Paul, of course, is entirely opposed to U.S. entanglement in the Syrian civil war, and it was one of his points of disagreement with the Romney campaign. He points to the anxieties of Syrian Christians (who make up about 10 to 14 percent of the population) about whether the fall of the secular Baath government in Damascus would place them at the mercy of Muslim radicals. He cautions, “There is ample evidence the rebels are being funded and armed by the most extreme Islamist elements and governments in the region. Is that where we want our funds and weapons to end up? We need to stop and think before we act.”
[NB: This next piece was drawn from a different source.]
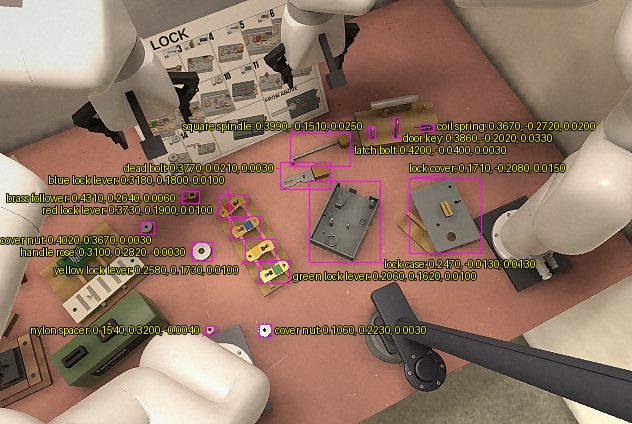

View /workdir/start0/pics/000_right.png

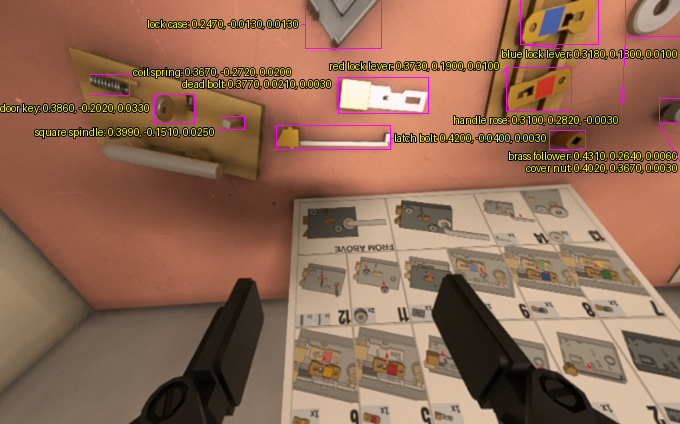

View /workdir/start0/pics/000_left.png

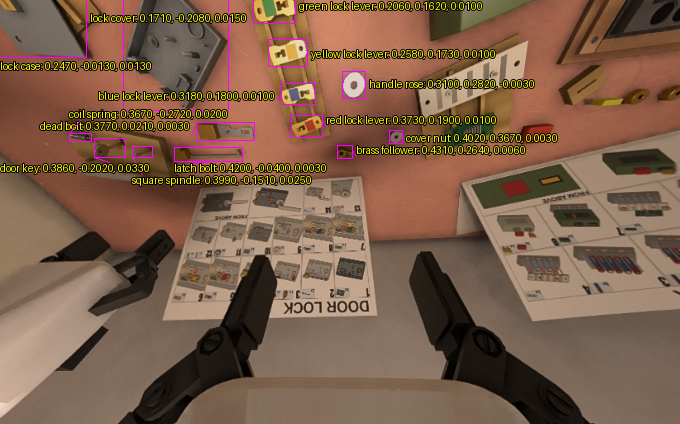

There is much in Paul’s proposed foreign policy that will appeal to progressives. The American left typically also opposes war as anything other than a very last resort, and would favor withdrawal from Afghanistan and avoidance of a Syrian quagmire. Containment of Iran as a policy is obviously preferable to bombing it. Questioning of President Obama’s rather lawless drone strikes and an aspiration to finally end the Authorization for Use of Military Force are all to the good. Still, the grounds of Paul’s foreign policy should raise alarums. His expansive notion of “radical Islam” sweeps up many movements and countries that are not playing an adversarial role against the United States and do not need to be contained. In some ways, Paul wants to replace the neoconservatives’ war on terror with a containment of terror, yet he shares many of their mistaken premises about the world’s 1.5 billion Muslims. Sometimes his dismissiveness toward other countries, as with his reduction of Libya to 100 tribes, is almost racist.
Despite his disavowal of isolationism, Paul’s policy prescriptions would often have that exact effect. Would it be better to give aid to revolutionary Egypt in hopes of thereby remaining in a position to influence Morsi’s directives, or to cut it off because the country’s electorate dared to vote for a Muslim fundamentalist? There is also a danger that Paul’s instinct to disengage without delay could have the opposite effect of the one he is seeking. He acknowledges that after getting abruptly out of Afghanistan, the U.S. might have to go back in with aerial bombardment if the Taliban regroup. Wouldn’t it be ironic if a President Rand Paul one day had to initiate drone strikes on Kandahar and Khost? Moreover, some of the grounds of his reluctance to engage with the Middle East also have a whiff of prejudice and Islamophobia.
Ultimately, Paul’s favored tool for U.S. foreign policy is trade and the promotion of corporate interests. In this regard, he is a throwback to the principle of 1950s Secretary of Defense Charles Wilson that what is good for the United States is good for General Motors and vice versa. Paul holds that “all of us are corporations.
“They’re us,” he said. “They’re the middle class.”
Paul wants deep tax cuts for corporations, and a reduction of services—including those of the State Department and American diplomacy—for the rest of us. Like most libertarians, Paul is naive about the power and abuses of corporations and uninterested in the welfare of ordinary people. The U.S. should not trade its overly muscular Middle East policy for one that seeks to allow American corporations to ride roughshod over the workers and middle class of the region.